Em bom português, a regra é simples de entender: ninguém pode usar sistemas de IA para criar ou distribuir réplicas digitais reconhecíveis de terceiros — leia-se rostos e vozes clonados — sem o consentimento da pessoa retratada. Usar esse tipo de conteúdo para espalhar informações falsas ou manchar a reputação de alguém também pode gerar responsabilização judicial. A vice-presidente do tribunal, Tao Kaiyuan, resumiu o espírito da norma: o objetivo é "equilibrar o desenvolvimento e a segurança" da IA no país.

Provedores também entram na conta

Um ponto que chama atenção nas novas diretrizes é a responsabilização das próprias empresas que oferecem ferramentas de IA. Segundo o texto, provedores de serviços podem responder legalmente quando não agirem rapidamente após serem avisados sobre violações — como um deepfake circulando na própria plataforma. É como responsabilizar o dono de um estabelecimento que sabe de uma falsificação acontecendo ali dentro e não faz nada.

As normas também alcançam um problema menos falado, mas igualmente sensível: a discriminação de preços por algoritmos, prática em que empresas cobram valores diferentes da mesma pessoa para o mesmo produto, com base em dados de comportamento de compra.

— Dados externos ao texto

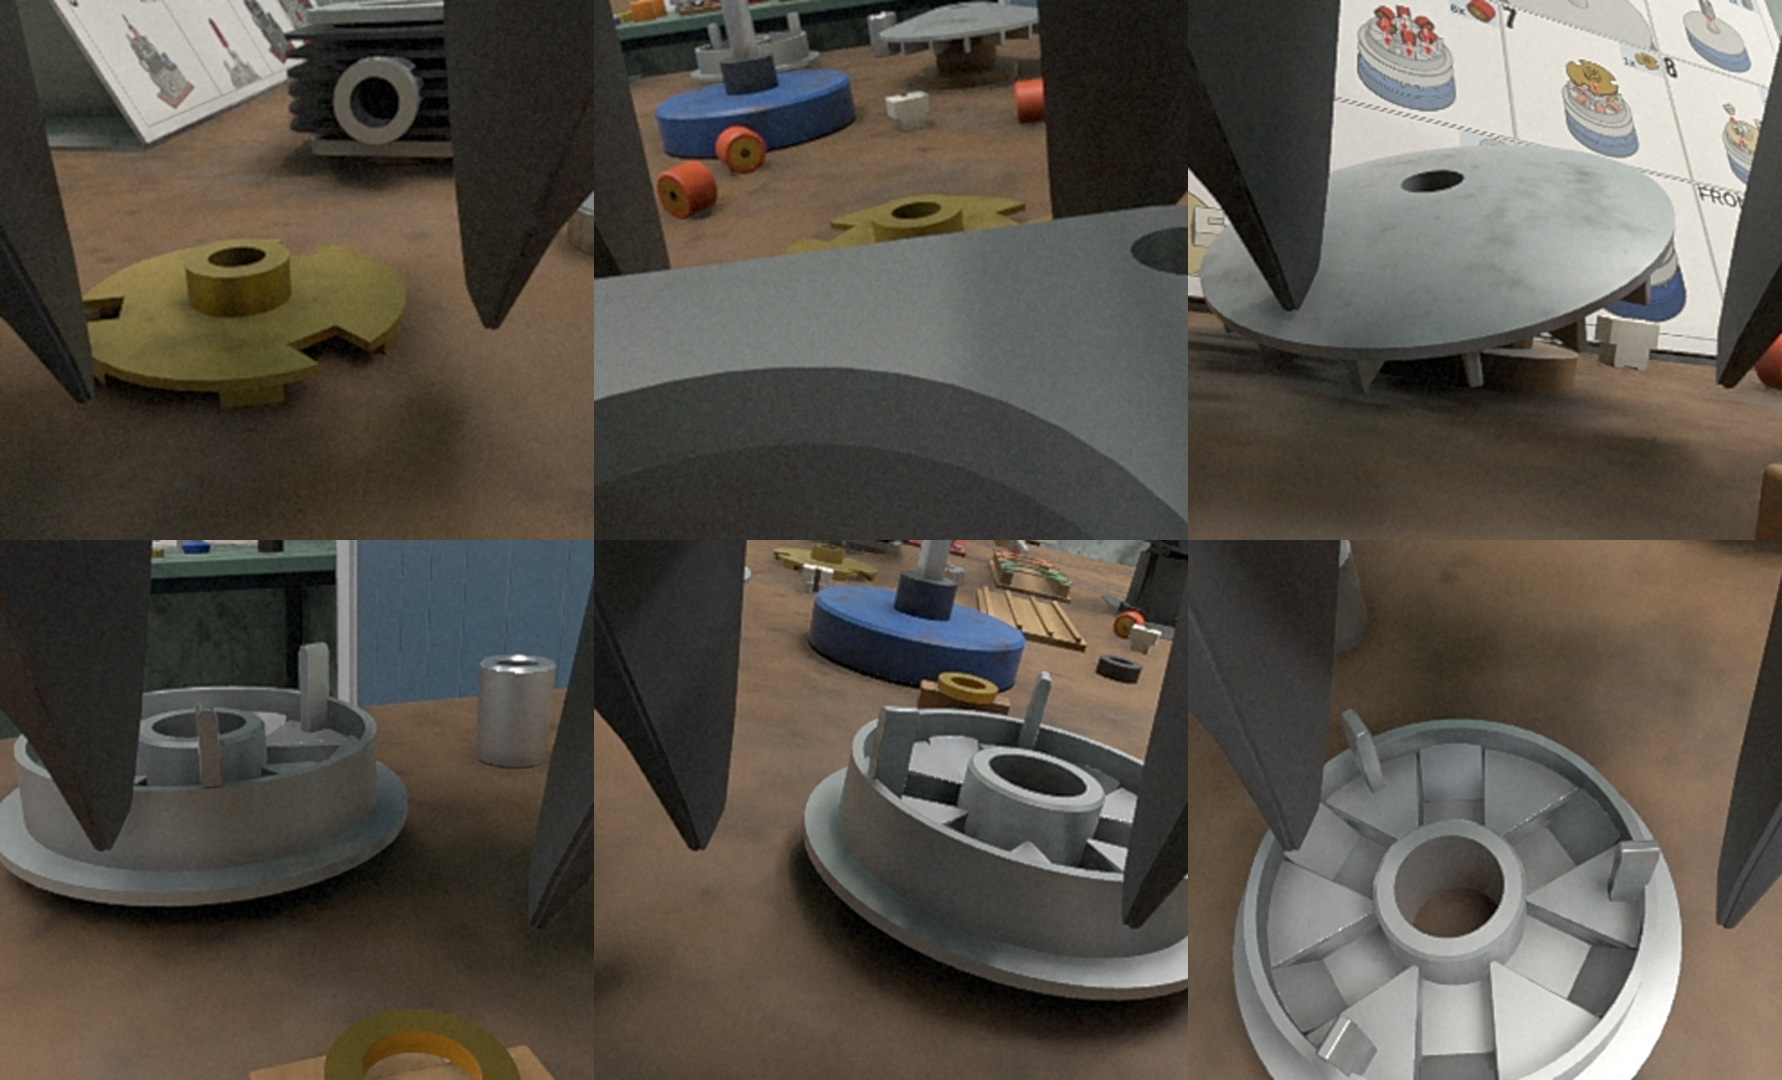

Segundo as diretrizes, esse tipo de prática pode gerar responsabilização caso cause prejuízo comprovado ao consumidor.

Um recado com peso político

A iniciativa não vem isolada. O presidente chinês Xi Jinping tem pedido reforço da "conscientização sobre os riscos da inteligência artificial", e as novas regras judiciais dão corpo prático a esse discurso. Do lado positivo, a China sinaliza que quer crescer em IA sem abrir mão de mecanismos de proteção ao cidadão comum — algo que reguladores de outros países, incluindo o Brasil, ainda tentam equacionar. Do lado mais cético, fica a dúvida sobre a efetividade da fiscalização num mercado gigantesco, com milhões de usuários e uma quantidade crescente de ferramentas de IA generativa disponíveis a poucos cliques.

De todo modo, o movimento chinês se soma a uma tendência global: cada vez mais países tentam colocar cercas em volta de uma tecnologia que já escapou do laboratório e caminha, sem pedir licença, para dentro do cotidiano das pessoas.